In this series, our Director Ben chats with leaders in the culture and care sectors to discover more about their inspiration, influences, projects, and the future of arts in health. This week: Tim Joss.

Who are you, what do you do, and why do you do it?

I’m a social and cultural entrepreneur, and I am founder and Chief Executive of Aesop (arts enterprise with a social purpose). Aesop works with the UK’s world-class arts sector. We believe the arts can transform people’s lives and have the potential to help solve social problems and improve people’s health and wellbeing. We take society’s challenges as the starting point, and incubate evidence-based, cost-effective, sustainable solutions which use high quality arts. Our initial focus is on health. You ask why I do it. I am astounded at a prevailing health sector view that the arts are fluff, nice-to-have and a leisure activity just for evenings and weekends. The arts’ power is extraordinary. The NHS will have better care and will have saved money if it harnesses that power.

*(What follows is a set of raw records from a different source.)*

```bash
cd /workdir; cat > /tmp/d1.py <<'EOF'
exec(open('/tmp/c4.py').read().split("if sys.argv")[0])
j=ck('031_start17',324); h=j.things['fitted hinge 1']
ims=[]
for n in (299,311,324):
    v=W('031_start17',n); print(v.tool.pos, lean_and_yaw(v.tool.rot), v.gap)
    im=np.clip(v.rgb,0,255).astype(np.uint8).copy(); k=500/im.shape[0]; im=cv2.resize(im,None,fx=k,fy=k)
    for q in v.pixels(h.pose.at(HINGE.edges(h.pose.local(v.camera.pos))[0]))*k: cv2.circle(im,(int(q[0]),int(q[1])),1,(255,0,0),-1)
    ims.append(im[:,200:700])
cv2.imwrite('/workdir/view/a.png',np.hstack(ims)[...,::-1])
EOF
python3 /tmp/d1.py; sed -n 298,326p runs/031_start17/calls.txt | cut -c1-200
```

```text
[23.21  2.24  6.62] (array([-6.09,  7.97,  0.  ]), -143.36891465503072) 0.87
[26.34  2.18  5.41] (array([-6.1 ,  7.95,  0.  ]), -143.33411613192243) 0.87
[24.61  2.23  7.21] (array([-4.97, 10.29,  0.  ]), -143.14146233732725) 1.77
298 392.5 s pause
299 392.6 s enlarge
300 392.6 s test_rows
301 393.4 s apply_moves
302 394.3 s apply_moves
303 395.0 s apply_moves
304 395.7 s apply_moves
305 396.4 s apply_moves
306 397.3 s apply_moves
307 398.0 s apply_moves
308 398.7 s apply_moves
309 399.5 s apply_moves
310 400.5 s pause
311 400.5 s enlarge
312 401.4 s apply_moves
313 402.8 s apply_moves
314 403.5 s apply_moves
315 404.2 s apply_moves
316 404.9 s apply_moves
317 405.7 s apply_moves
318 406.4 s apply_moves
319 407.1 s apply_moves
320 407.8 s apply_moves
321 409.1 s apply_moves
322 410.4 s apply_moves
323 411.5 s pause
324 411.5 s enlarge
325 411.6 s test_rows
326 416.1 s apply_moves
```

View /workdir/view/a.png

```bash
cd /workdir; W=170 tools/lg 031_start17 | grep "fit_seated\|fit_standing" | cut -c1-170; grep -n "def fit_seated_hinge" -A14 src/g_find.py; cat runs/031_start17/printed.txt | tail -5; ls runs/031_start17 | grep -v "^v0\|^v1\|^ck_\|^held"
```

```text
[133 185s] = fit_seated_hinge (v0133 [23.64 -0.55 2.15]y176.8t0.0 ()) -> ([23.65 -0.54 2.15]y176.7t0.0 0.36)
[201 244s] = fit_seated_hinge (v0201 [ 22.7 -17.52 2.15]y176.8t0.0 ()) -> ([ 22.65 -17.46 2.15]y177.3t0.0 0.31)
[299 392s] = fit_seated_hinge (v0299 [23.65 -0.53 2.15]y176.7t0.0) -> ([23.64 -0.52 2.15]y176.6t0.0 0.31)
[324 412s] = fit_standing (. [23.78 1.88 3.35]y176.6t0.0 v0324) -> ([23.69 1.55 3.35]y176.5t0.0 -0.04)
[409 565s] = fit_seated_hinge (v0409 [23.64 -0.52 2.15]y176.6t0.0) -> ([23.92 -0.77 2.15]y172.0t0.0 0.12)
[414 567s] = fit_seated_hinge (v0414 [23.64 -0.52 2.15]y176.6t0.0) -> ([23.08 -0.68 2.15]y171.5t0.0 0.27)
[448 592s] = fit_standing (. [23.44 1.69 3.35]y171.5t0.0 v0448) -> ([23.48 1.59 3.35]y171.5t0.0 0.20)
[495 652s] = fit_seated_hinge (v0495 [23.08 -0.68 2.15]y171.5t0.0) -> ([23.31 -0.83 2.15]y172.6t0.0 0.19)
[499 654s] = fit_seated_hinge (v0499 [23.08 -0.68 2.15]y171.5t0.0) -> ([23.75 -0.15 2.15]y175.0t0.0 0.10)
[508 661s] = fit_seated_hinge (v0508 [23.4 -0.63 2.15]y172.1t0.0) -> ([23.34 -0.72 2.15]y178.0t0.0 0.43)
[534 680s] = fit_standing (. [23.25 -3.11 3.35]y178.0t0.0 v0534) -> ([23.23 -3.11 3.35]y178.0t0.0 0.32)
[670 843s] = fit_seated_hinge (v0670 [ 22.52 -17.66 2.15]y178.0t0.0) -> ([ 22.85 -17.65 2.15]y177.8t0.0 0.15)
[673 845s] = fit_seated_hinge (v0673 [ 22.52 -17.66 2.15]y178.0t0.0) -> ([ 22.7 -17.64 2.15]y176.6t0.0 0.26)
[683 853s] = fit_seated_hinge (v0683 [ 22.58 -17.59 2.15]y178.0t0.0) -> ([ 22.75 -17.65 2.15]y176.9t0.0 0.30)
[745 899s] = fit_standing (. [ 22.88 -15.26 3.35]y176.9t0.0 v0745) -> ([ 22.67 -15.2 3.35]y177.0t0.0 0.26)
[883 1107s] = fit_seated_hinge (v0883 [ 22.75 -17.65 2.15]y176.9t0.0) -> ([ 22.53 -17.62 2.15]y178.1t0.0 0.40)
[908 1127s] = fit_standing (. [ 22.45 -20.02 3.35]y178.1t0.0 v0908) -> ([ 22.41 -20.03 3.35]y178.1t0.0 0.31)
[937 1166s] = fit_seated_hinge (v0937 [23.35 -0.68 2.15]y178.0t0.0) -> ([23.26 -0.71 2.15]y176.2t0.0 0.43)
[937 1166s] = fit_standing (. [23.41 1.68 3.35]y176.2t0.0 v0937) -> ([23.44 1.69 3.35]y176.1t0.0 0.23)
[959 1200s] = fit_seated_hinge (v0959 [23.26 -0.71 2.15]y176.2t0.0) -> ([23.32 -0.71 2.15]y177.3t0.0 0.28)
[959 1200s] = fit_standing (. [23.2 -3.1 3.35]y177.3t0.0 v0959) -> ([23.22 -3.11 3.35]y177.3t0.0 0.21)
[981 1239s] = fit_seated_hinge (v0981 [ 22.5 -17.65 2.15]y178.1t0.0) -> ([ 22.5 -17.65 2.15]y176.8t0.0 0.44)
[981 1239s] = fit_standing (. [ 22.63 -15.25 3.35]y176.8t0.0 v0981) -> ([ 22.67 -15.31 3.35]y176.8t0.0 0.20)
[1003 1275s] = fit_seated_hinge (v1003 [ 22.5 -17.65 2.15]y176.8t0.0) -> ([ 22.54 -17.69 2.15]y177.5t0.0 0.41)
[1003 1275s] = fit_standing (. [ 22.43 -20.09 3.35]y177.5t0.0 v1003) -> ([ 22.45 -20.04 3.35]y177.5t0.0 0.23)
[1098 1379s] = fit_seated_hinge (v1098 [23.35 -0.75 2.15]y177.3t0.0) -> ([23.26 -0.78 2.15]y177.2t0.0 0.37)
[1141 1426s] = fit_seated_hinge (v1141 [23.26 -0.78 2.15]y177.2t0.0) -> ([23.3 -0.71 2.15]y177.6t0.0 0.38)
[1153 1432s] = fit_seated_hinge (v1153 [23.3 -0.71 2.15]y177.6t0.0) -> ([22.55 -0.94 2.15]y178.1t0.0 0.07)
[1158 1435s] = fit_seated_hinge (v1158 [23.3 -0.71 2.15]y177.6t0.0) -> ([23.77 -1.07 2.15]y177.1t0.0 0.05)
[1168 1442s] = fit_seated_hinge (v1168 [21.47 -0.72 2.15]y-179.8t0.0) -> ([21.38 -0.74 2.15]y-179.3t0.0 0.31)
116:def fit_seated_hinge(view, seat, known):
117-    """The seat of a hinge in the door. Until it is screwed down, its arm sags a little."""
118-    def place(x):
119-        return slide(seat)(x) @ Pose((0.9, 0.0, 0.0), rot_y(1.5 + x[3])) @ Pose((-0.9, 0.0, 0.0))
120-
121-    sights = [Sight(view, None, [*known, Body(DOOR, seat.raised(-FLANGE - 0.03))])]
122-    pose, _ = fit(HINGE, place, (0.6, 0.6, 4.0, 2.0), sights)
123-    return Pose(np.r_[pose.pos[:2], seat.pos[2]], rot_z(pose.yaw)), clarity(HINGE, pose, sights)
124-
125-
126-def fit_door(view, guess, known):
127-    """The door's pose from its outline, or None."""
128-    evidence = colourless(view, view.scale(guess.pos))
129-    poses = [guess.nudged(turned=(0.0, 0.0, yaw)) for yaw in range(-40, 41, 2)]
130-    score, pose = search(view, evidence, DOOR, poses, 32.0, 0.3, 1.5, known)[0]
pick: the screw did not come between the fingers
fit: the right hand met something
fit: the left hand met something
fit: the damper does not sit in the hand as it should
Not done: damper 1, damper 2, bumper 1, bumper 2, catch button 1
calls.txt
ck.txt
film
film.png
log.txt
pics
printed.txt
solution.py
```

Favourite project you’ve ever worked on?

The first year I took full charge of the Bath International Music Festival was 1995. The theme was ‘Utopias – past and present visions of the good society’. Nelson Mandela had been released the previous year and we featured 60 artists from South Africa. Mandela sent his arts minister to deliver a message to an audience of 25,000 at the festival’s opening night celebrations. It included this:

We in South Africa have had our own vivid experience of both oppressive and liberating utopias. For many years, millions of our people suffered immensely as a result of the oppressive policies that were intended to create the utopia of an apartheid society. Opposition to this oppressive utopia was kept alive only by the liberating utopia of a free and non-racial democratic society… Visions of a good society – whether it is oppressive or liberating – always find expression in the cultural life of societies…

Who is your biggest influence and why?

My adorable godmother, Pearl. She was Principal Viola in the Sadler’s Wells Orchestra and played in the world premiere of Benjamin Britten’s Peter Grimes. She was my first piano teacher. Three things made her particularly special to me. She made picking up an instrument and playing music the most natural thing in the world; anyone could learn and discover the joys of music-making. She could teach you so much but never needed a harsh, critical word to achieve it. And she saw music’s potential as a force for good for each of us and in society – and she lived her life that way.

February saw a very successful Aesop Arts in Health Conference & Showcase at the Southbank Centre. What was your highlight, and were there any unexpected outcomes?

We targeted health decision-makers and showcased 24 leading arts in health programmes. A key objective was to challenge the arts-as-fluff idea. The 24 presentations and the presence and endorsement of the Secretary of State for Health and Chairs of NHS England and Arts Council England were key. One of my highlights was trending on Twitter for seven hours and the NHS’s National Clinical Director for Innovation tweeting that the event was a ‘game-changer’. One unexpected outcome was an invitation from the Eastern Academic Health Science Network to mount a version for the east of England.

At Paintings in Hospitals we're currently planning for the next three years up to our 60th anniversary in 2019. But what is next for Aesop?

We think there are two big, unaddressed challenges for realising the arts’ potential in health. The first is insufficient continuing professional development – to support the arts sector in understanding the health sector better, be more responsive to patients’ and health professionals’ needs, and be more effective partners; and to help health professionals understand and make effective use of the many ways the arts can contribute. We have a developing partnership with Canterbury Christ Church University Faculty of Health (including the Sidney De Haan Research Centre for Arts and Health). The second is the failure of arts in health programmes to ‘go to scale’. I start from a simple premise. If an arts intervention improves health cost-effectively, then all patients who could benefit should have access to that programme. There is a branch of philanthropy called venture philanthropy which helps charity programmes grow and go to scale. Aesop wants to create the first arts and health venture philanthropy fund.